Oh, I know it pissed everyone off for one reason or another. But when something pisses me off badly enough, I throw art in its face. And after Spider-Man, I walked out of the theater in actual, real life tears, and not the single tear flowing down a single cheek in mourning for the passing of the elegance of the world or something—big sobs like a big baby.

Let me explain.

It was a Sunday night after a convention in Baltimore. Maybe I was just tired. Maybe I’d spent too long talking about feminism and comic books that weekend already. Now, my partner and I have a post-movie watching tradition. Really, it’s more of a process. We go to a bar and say nothing until our drinks come, then we toast and tear that motherflipping flick apart. We look at it analytically, from every angle. We even have an acronym to order the conversation from most important aspects of moviemaking to least so we don’t miss anything.

So, we went to a Cuban bar. We ordered cocktails with hot peppers in them. We waited. We toasted. And I burst into tears all over again, threw the acronym on the ground, stomped on it, and said, “I have to write something to fix this.”

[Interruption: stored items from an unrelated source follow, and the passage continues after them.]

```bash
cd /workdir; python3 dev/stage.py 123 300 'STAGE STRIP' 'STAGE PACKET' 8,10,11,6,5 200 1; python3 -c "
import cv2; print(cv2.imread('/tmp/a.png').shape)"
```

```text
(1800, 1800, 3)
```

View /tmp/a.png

My partner answered, “Sweetheart, you know you can’t fix Gwen Stacy dying. She was always going to die. She always dies. It’s kind of a thing.”

And I said, “YES I CAN. I’m going to write something and it’s going to be called The Refrigerator Monologues and it’s going to be The Vagina Monologues for superheroes’ girlfriends. I’m going to fix it. Hold my drink. Don’t believe me? Just watch!”

It’s not like I didn’t know Gwen Stacy was going to die. As has been noted, she always dies. But the way the movie was paced, I kind of thought they’d keep that for the third movie, because the Emma Stone/Andrew Garfield chemistry was kind of all that iteration had going for it. So, it blindsided me in a way that Gwen Stacy taking her dive should never blindside anyone born after 1970, and it was a sucker punch, because more or less the last thing Emma Stone does before she quite literally flounces off to meet her doom is snit, “Nobody makes my decisions for me, nobody! This is my choice. Mine.”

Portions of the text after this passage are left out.